The result has been a surge in U.S. crude oil exports. Refiners from around the world – with China a particularly keen buyer – have scrambled to book shipments from the U.S. Gulf Coast. U.S. crude exports have spiked, jumping from around half a million barrels per day in 2016 and about 1 mb/d for much of 2017, to over 2 mb/d at the end of October, an all-time high.
The flood of crude from U.S. shores has drastically cut into the net import total. Although crude net imports fluctuate quite a bit from week to week, they have largely stayed within a range of 6.5-7.5 mb/d for years. But over the past few weeks that total has plunged, dipping to 5.4 mb/d in the last week of October.
It is unclear if this situation will last. But if the WTI-Brent spread were to open up wide enough, it would start to alter trade flows even within the United States.
Back when WTI traded as much as $10 or $20 per barrel less than Brent (prior to 2015), huge volumes of crude were put on the nation’s railways, making their way around the country to different refineries. That was because refineries along the U.S. East Coast typically imported oil from abroad, but suddenly found crude from North Dakota, for example, cheaper than from West Africa (the result of the wide WTI-Brent spread).
Even after accounting for the significantly higher transport cost, crude-by-rail became a competing option to imports. East Coast refineries went from sourcing virtually none of their crude purchases from domestic sources, to buying about half from U.S. producers in 2014-2015. In January 2014, East Coast refineries bought the same amount of oil from domestic source as they did from foreign ones, the first time that has occurred.
However, once the WTI-Brent spread disappeared (again, when the crude oil export ban was lifted), East Coast refineries could no longer justify buying crude from North Dakota. They went back to buying oil from abroad. As of July 2017, East Coast refineries bought just 101,000 bpd from domestic suppliers.

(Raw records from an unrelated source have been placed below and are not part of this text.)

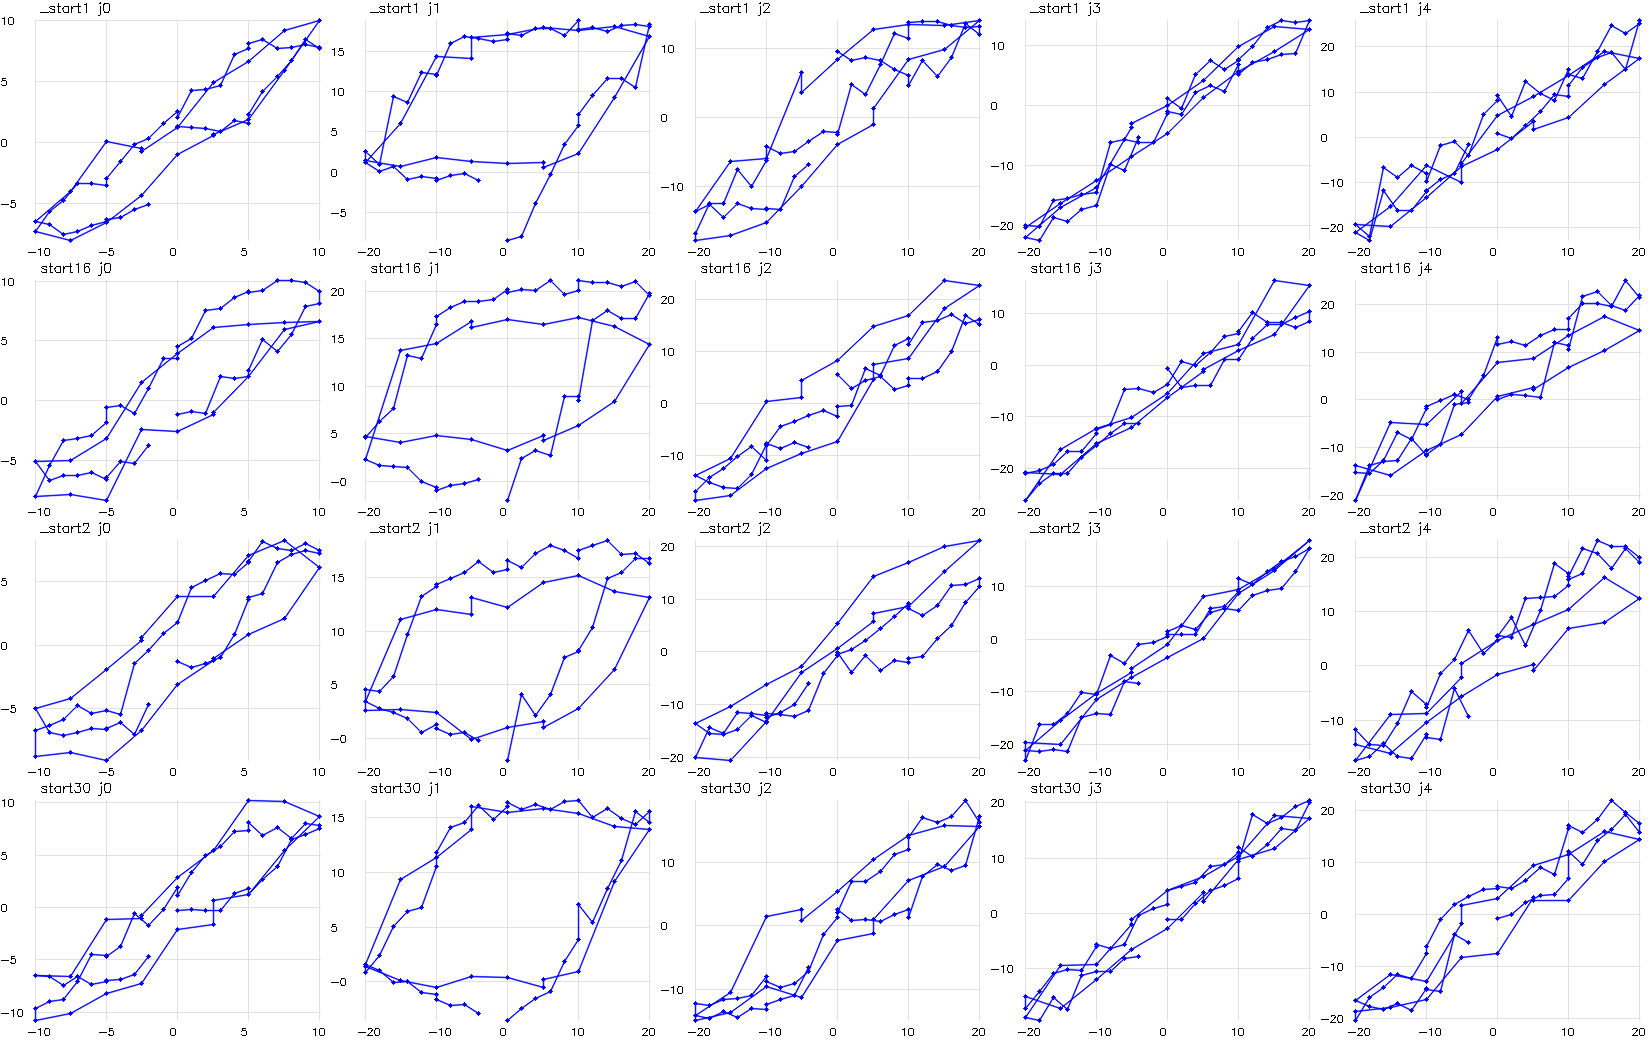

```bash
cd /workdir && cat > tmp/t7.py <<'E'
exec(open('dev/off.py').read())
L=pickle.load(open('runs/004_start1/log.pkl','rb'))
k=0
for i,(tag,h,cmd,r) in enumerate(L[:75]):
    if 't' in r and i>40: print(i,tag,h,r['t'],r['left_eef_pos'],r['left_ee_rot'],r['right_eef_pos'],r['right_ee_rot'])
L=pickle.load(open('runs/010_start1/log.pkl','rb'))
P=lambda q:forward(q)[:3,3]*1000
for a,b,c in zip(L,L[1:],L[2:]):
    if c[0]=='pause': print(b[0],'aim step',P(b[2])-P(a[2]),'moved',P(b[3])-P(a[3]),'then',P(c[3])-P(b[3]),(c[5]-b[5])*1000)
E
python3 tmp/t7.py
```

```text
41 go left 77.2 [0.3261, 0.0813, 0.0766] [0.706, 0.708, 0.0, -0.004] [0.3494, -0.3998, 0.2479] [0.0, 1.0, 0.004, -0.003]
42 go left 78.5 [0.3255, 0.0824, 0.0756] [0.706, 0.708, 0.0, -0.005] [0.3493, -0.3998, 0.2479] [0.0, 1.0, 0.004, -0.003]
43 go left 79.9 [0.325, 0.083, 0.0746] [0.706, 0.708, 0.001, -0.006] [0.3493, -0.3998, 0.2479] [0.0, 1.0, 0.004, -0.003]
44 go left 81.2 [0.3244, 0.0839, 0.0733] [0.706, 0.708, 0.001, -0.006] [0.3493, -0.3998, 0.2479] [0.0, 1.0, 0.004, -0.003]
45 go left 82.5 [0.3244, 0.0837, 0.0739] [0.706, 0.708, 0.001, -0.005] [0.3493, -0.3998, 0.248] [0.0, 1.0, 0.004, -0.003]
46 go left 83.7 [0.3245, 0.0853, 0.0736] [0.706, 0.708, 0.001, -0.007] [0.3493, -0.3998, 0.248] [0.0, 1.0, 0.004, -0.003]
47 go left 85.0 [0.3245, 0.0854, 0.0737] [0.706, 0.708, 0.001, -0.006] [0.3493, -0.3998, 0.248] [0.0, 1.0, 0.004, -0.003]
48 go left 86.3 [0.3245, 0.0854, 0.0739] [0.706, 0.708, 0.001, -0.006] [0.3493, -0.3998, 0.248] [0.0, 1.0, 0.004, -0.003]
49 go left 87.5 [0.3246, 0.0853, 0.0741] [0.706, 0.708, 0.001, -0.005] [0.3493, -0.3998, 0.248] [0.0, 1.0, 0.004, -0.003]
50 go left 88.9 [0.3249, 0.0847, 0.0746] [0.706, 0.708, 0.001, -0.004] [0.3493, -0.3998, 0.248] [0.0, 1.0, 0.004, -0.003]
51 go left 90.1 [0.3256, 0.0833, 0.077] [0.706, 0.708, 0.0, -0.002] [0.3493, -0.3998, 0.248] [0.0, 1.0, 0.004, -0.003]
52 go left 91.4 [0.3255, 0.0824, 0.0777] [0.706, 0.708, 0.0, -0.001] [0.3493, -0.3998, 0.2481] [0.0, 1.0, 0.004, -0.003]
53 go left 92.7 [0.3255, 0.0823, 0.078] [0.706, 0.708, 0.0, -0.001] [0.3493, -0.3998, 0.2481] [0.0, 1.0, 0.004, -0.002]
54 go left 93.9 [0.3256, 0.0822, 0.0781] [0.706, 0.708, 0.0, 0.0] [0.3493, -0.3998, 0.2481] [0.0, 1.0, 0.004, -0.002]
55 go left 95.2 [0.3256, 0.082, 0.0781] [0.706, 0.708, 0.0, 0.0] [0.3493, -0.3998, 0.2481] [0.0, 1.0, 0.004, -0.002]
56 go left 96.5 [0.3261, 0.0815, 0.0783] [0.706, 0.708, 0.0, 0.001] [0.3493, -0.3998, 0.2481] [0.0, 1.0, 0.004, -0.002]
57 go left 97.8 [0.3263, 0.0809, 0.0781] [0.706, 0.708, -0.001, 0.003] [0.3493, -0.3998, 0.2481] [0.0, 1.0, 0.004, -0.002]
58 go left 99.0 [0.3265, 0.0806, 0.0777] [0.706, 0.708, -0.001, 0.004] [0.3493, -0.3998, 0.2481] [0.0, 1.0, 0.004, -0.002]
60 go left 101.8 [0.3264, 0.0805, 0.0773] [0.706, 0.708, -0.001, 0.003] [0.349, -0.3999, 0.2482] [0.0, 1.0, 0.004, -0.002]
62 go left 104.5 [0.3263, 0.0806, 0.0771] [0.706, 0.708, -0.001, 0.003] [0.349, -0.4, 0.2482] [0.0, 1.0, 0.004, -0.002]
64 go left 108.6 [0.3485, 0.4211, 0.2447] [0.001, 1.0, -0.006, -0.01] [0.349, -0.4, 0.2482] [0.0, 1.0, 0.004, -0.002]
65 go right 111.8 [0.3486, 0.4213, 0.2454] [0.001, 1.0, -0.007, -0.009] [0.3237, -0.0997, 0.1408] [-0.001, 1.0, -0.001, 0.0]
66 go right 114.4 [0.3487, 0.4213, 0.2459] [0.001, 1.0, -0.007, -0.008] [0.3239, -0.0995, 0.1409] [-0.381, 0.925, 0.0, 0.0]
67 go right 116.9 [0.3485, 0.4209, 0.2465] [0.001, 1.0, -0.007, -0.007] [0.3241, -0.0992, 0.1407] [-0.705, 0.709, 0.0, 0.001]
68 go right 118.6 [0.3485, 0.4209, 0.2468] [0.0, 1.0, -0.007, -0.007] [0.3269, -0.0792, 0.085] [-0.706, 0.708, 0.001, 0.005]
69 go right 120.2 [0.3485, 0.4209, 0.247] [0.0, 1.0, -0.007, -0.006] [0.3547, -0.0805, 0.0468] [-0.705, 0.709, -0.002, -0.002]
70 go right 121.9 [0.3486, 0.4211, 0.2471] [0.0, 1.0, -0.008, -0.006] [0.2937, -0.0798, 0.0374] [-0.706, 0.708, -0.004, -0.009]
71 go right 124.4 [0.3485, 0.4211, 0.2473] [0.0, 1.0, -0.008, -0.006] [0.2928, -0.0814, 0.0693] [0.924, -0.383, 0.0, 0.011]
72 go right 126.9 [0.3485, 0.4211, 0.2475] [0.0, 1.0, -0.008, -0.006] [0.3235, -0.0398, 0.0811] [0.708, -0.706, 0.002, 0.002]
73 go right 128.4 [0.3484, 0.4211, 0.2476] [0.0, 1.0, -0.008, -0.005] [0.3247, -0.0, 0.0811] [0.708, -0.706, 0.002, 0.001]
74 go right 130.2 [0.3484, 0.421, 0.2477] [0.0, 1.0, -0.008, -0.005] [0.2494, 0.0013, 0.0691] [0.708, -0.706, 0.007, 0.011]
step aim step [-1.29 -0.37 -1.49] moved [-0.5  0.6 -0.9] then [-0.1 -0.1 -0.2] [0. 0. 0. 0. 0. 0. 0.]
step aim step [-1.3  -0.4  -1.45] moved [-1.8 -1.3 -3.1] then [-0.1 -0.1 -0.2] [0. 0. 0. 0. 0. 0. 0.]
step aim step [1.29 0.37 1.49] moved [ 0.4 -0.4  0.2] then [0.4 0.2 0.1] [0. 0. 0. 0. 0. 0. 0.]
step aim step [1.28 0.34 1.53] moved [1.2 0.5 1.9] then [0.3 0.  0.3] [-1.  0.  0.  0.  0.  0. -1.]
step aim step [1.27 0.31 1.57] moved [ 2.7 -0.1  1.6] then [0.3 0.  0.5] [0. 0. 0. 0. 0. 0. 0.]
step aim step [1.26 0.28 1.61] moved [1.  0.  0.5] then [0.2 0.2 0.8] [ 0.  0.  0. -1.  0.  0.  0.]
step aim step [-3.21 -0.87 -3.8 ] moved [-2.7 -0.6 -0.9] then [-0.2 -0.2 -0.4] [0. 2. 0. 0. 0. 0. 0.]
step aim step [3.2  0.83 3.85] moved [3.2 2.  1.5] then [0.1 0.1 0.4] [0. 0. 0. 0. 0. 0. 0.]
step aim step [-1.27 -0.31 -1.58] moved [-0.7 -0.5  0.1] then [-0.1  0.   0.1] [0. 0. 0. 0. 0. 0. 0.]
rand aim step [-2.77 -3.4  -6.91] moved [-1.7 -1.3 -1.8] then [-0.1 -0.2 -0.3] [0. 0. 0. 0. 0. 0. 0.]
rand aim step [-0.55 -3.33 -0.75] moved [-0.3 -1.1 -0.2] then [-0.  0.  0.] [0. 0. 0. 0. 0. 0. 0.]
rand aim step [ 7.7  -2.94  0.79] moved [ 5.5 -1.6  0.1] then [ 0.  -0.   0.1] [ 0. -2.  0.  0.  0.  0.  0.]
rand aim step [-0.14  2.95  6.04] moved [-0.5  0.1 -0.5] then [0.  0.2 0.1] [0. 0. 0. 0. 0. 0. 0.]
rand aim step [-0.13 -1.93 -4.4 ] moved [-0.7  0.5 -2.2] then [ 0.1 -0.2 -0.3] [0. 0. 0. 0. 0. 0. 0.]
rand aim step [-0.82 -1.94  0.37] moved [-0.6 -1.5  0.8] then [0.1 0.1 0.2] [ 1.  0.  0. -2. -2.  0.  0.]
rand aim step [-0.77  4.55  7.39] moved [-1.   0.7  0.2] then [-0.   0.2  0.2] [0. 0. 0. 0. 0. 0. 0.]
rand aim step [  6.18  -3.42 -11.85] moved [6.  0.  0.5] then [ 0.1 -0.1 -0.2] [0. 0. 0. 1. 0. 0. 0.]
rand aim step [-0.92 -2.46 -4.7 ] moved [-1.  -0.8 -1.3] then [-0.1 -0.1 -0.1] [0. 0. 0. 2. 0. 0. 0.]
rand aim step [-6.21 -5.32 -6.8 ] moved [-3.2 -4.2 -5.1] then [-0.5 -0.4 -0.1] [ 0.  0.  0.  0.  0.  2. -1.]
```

That begs the question: will the renewed discount for WTI relative to Brent spark a renaissance in crude-by-rail shipments? Will East Coast refineries eschew foreign oil and once again buy domestically? The EIA says probably not. “The recent price spread, which has averaged $6/b in September and October, has not grown large enough—and is not expected to last long enough,” the EIA wrote in a recent data release.
Moreover, East Coast refiners now have to compete with the rest of the world in purchasing U.S. crude. They may be technically closer to the drill site, but much of the oil will be flowing from Texas shale fields to the Gulf Coast. Once it hits the open sea, the East Coast doesn’t have much of an advantage over foreign buyers.
Moreover, East Coast refiners have to buy shipments that are compliant with the Jones Act (i.e., the oil must travel on American ships), which adds to their cost. In short, East Coast refiners will likely stick with importing oil from abroad – these days it is increasingly coming from Iraq, for example.
While rising shale supply won’t supplant oil imports for the East Coast, it will increasingly flow abroad as other countries by discounted American crude. The longevity of this situation depends entirely upon the WTI discount relative to Brent, which, for now, is sticking around.